И брат не заставил себя долго ждать. Как-то вечером я сидел в своем кабинете, когда слуги уже легли спать, и неожиданно услышал хруст гравия за окном. В следующую секунду я увидел его. Он смотрел на меня через стекло. Он так же, как я, не носил ни бороды, ни усов, и сходство между нами было все еще таким сильным, что мне даже показалось, что я вижу собственное отражение. Один его глаз закрывала темная повязка, но в остальном лица наши были совершенно одинаковыми. Потом он криво улыбнулся, у него была такая привычка еще с детства, и я понял, что передо мной тот самый человек, из-за которого мне пришлось покинуть родину и который покрыл позором некогда достойное имя. Я открыл дверь и впустил его. Было это примерно в десять часов вечера.
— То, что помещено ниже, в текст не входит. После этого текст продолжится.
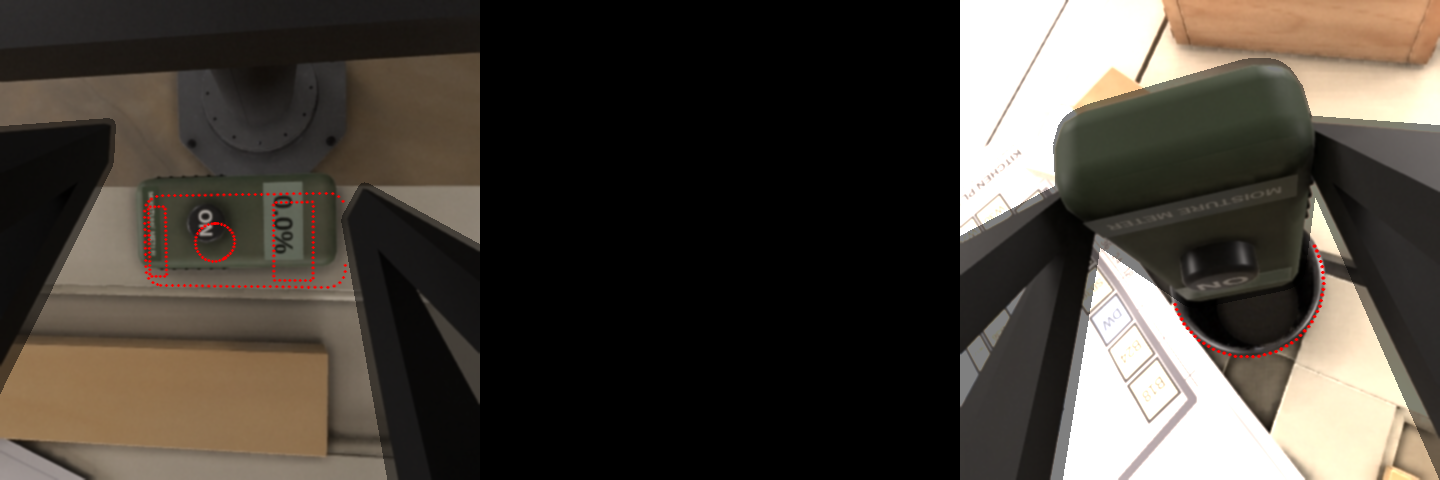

Когда он вышел на свет лампы, я понял, что дела у него совсем плохи. Из Ливерпуля он пришел пешком и смертельно устал. К тому же он был болен. Меня поразило выражение его лица. Мой медицинский опыт подсказал мне, что у него какое-то очень серьезное внутреннее заболевание. Кроме того, он пил, и все лицо у него было в синяках, он подрался с какими-то моряками. Повязку на лице он носил, чтобы прикрыть поврежденный глаз, правда, войдя в кабинет, он снял ее. Да и сам он был в бушлате и фланелевой рубашке, в ботинках с такими дырами, что через них выглядывали пальцы ног. Однако крайняя бедность лишь усилила его неприязнь ко мне, словно я был виновником его страданий. Эта ненависть превратилась для него в настоящую манию. Эдвард решил, что, пока он умирает от голода в Южной Америке, я в Англии загребаю деньги лопатой. Я не могу передать вам, какие угрозы услышал от него я и какие проклятия обрушились на мою голову. У меня создалось впечатление, что жизненные невзгоды и распутство повредили его рассудок. Он стал метаться по комнате, как дикий зверь, требовать выпивки, денег, и все это в самых непристойных выражениях. Я сам человек вспыльчивый, но, слава Богу, сумел удержать себя в руках и не бросился на него с кулаками. Однако мое спокойствие только раздражало его все больше и больше. Он бесновался, проклинал меня, потрясал передо мной кулаками, но тут неожиданно лицо его жутко исказилось, он схватился рукой за грудь и, издав громкий крик, повалился к моим ногам. Я поднял его и уложил на диван, но на мои призывы он не отвечал, а его рука, которую я сжимал в своей ладони, была холодной и липкой. Больное сердце брата не выдержало. Его убила собственная ярость.